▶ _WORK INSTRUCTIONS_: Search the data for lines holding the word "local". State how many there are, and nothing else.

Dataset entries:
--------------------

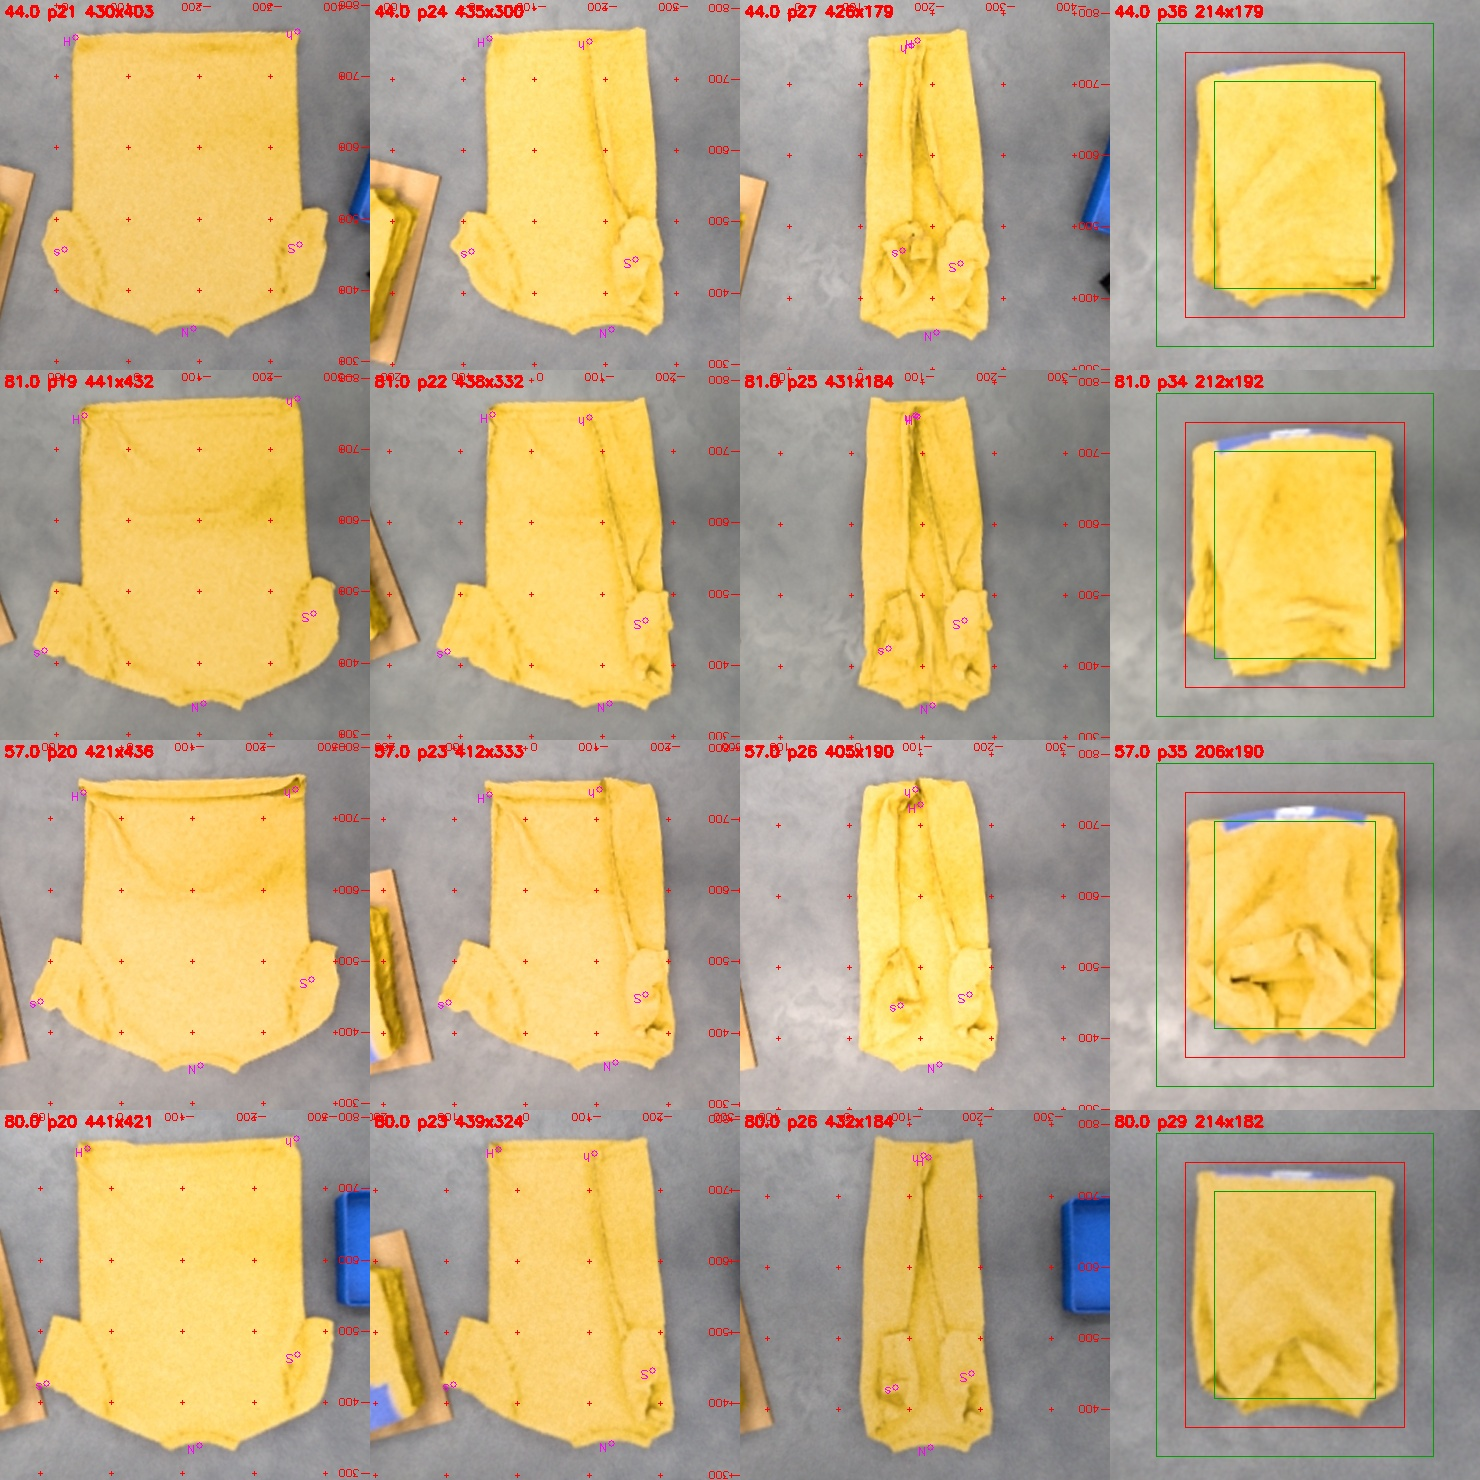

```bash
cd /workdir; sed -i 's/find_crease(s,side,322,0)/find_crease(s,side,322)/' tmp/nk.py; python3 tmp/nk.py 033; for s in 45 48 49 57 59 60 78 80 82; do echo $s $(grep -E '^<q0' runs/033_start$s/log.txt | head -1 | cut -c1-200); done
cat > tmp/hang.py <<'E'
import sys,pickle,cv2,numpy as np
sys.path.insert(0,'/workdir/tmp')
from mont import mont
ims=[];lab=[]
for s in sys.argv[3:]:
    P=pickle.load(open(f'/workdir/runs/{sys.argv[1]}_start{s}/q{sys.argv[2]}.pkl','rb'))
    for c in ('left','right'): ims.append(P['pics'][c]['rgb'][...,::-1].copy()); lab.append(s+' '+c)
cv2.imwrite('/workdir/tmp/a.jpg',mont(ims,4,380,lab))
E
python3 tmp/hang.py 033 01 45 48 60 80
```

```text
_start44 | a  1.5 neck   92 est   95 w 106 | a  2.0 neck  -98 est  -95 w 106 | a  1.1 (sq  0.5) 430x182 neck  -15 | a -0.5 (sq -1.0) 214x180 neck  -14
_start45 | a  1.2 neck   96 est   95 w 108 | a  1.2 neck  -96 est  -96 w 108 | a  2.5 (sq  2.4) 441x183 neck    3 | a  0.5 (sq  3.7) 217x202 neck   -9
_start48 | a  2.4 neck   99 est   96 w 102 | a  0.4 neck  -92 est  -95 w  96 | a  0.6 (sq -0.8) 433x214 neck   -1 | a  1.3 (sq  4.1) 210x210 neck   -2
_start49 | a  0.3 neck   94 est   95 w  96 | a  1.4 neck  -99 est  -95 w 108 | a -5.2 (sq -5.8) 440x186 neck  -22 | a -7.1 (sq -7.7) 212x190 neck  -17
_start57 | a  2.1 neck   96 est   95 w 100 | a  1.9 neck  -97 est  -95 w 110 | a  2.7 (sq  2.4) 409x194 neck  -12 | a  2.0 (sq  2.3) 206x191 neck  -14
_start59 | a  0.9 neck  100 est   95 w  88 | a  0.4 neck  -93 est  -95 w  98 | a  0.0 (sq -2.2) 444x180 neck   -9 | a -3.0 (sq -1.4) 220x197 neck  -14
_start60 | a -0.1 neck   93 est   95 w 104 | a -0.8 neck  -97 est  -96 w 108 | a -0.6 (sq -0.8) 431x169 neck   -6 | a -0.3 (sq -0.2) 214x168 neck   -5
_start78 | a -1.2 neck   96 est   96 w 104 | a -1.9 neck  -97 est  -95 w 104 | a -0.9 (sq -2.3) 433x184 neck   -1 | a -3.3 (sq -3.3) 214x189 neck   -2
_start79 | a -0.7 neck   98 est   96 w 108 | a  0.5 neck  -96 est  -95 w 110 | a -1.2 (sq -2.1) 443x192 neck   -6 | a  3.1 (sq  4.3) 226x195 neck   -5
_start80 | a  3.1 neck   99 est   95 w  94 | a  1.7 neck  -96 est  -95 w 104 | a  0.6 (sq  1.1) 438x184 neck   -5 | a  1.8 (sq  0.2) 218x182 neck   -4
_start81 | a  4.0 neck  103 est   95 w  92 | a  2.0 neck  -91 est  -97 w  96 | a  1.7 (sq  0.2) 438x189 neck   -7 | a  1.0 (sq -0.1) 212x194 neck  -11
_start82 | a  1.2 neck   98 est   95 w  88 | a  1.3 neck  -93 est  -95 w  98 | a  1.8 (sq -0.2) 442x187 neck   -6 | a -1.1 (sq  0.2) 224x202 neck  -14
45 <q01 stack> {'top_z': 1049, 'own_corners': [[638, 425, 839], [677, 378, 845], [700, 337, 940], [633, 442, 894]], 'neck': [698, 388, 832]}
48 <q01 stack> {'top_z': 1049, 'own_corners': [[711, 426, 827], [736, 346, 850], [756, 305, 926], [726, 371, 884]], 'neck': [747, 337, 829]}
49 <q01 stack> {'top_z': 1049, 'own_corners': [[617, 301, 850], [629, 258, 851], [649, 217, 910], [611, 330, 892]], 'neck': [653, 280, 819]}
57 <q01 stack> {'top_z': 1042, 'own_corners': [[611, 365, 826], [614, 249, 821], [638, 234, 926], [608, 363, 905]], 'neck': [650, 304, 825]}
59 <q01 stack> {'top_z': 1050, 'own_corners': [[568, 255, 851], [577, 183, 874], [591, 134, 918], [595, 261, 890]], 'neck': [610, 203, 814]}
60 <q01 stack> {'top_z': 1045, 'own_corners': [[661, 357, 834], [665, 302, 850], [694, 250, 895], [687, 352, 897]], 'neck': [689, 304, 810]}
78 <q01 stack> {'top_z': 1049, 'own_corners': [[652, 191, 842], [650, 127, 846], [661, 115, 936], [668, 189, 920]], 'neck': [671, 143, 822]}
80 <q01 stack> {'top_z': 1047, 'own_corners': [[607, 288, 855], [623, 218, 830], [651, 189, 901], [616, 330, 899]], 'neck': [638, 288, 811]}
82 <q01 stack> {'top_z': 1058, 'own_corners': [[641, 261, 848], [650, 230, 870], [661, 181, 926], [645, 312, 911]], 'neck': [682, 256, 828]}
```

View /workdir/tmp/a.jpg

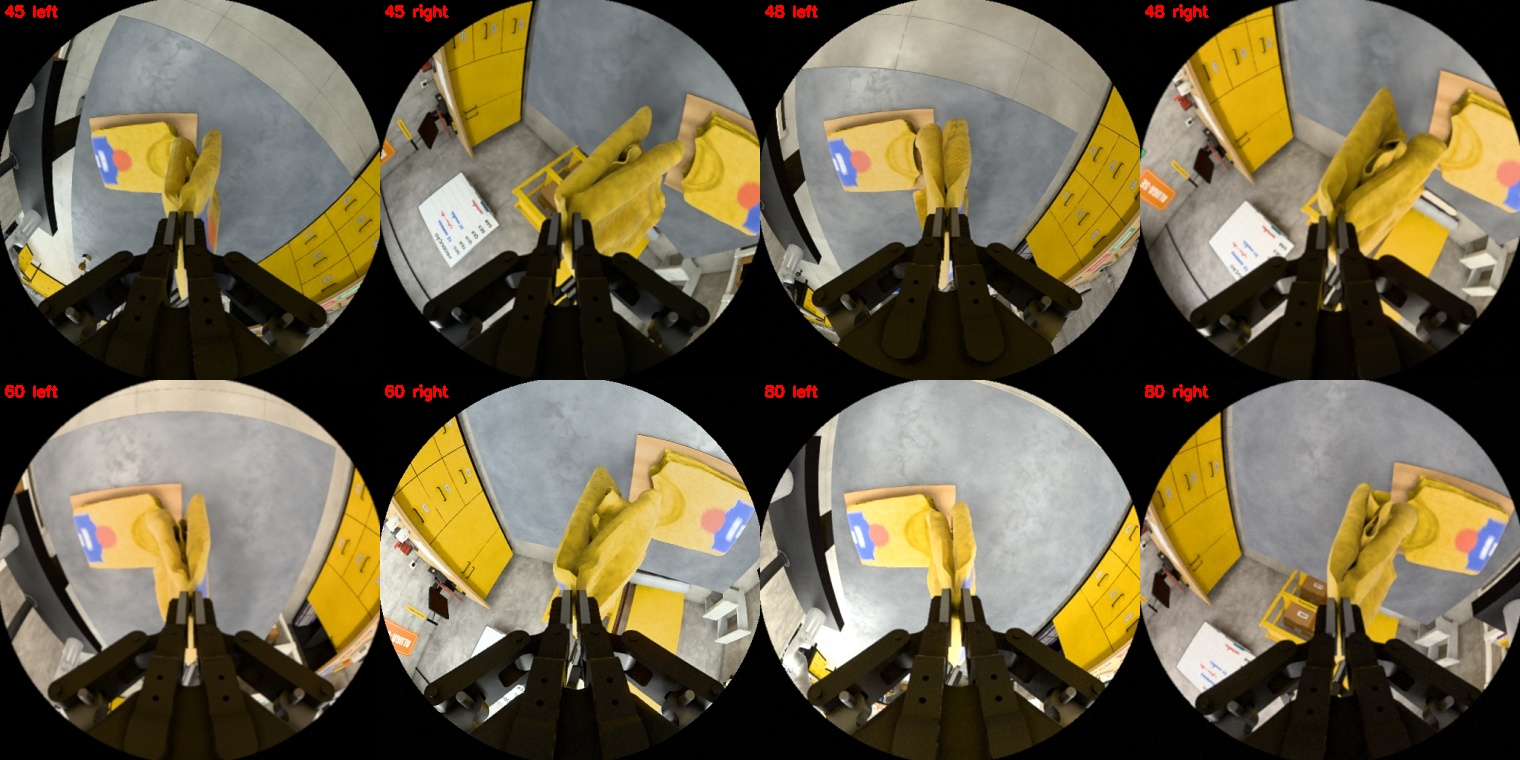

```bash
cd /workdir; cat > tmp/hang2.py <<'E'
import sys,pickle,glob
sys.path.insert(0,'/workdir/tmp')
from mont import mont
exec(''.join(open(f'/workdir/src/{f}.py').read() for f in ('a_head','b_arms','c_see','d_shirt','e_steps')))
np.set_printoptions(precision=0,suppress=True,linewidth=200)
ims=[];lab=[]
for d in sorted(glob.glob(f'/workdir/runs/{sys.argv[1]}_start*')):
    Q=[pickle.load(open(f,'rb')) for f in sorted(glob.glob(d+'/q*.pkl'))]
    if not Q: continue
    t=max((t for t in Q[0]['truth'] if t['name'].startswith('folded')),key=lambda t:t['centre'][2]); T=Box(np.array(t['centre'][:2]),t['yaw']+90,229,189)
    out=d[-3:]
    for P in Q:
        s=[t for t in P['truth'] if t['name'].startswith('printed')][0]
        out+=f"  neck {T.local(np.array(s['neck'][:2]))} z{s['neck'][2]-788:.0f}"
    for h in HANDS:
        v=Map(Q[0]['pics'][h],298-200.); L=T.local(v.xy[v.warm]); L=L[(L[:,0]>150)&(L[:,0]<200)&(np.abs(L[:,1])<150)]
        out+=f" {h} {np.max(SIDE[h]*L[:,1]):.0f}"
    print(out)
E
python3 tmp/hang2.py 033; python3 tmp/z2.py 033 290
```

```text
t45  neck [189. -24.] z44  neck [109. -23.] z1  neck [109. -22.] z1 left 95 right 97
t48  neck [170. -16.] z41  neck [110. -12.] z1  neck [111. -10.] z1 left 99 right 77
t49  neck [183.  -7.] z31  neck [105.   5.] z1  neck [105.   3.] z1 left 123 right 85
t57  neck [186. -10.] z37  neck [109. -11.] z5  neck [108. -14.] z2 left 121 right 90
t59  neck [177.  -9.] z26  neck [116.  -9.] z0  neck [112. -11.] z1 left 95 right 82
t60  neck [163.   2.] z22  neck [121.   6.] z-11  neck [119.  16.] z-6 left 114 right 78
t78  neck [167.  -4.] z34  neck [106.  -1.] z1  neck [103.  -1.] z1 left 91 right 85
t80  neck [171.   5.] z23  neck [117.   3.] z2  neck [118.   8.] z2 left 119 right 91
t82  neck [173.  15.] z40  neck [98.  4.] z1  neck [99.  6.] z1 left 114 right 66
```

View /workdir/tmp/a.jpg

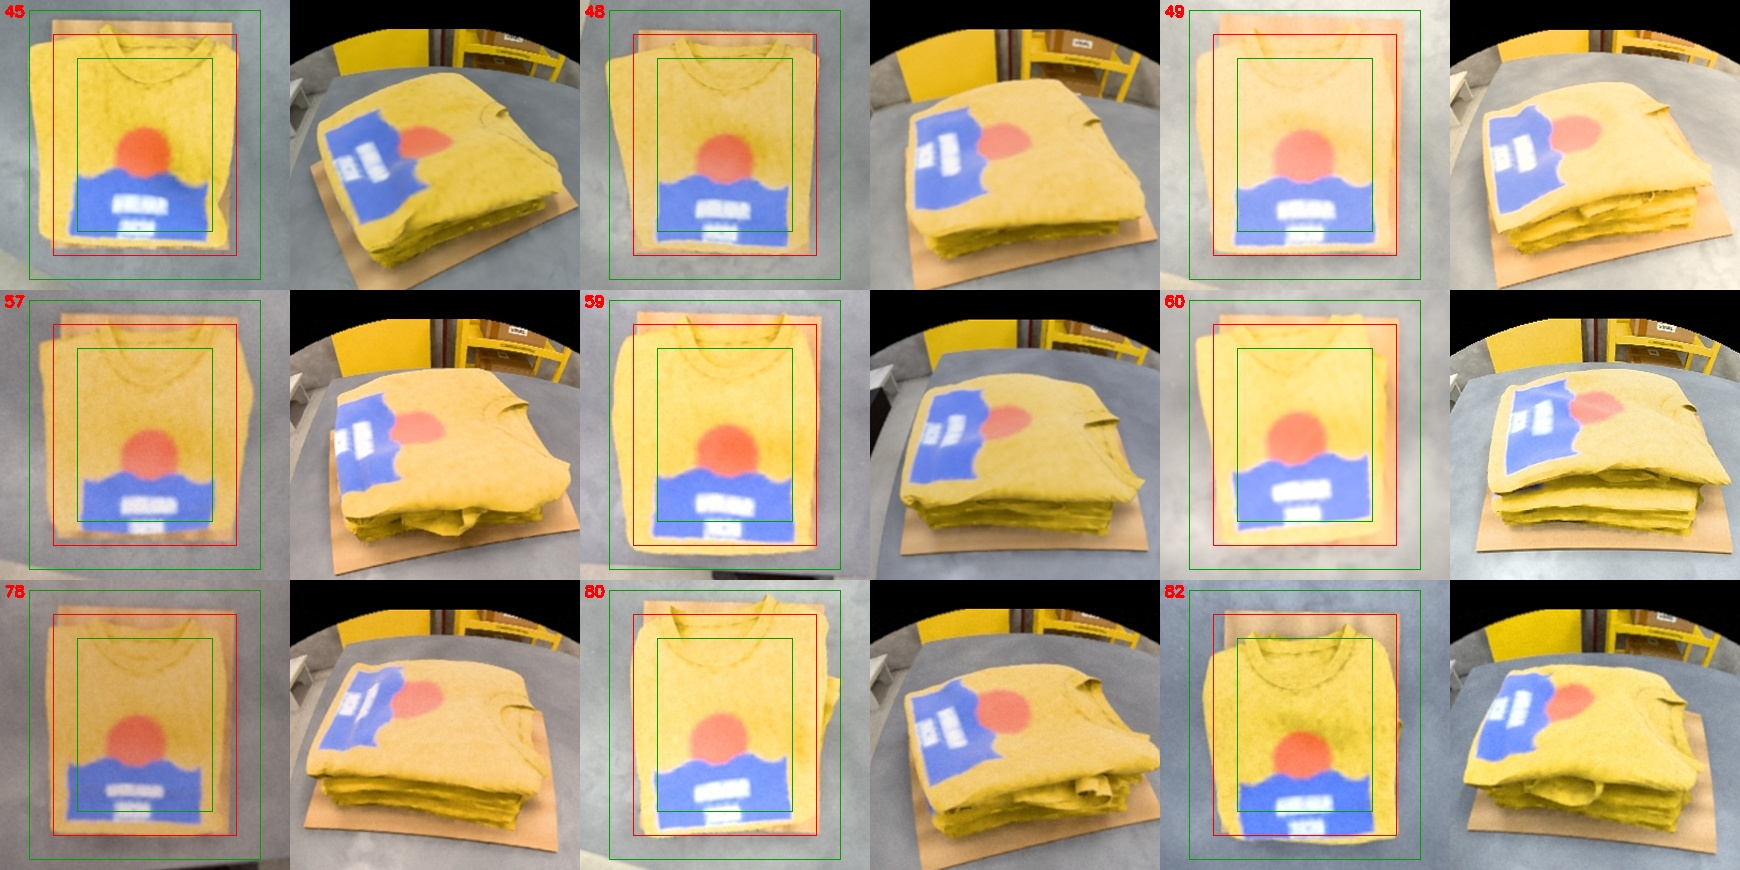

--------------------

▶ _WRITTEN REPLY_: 2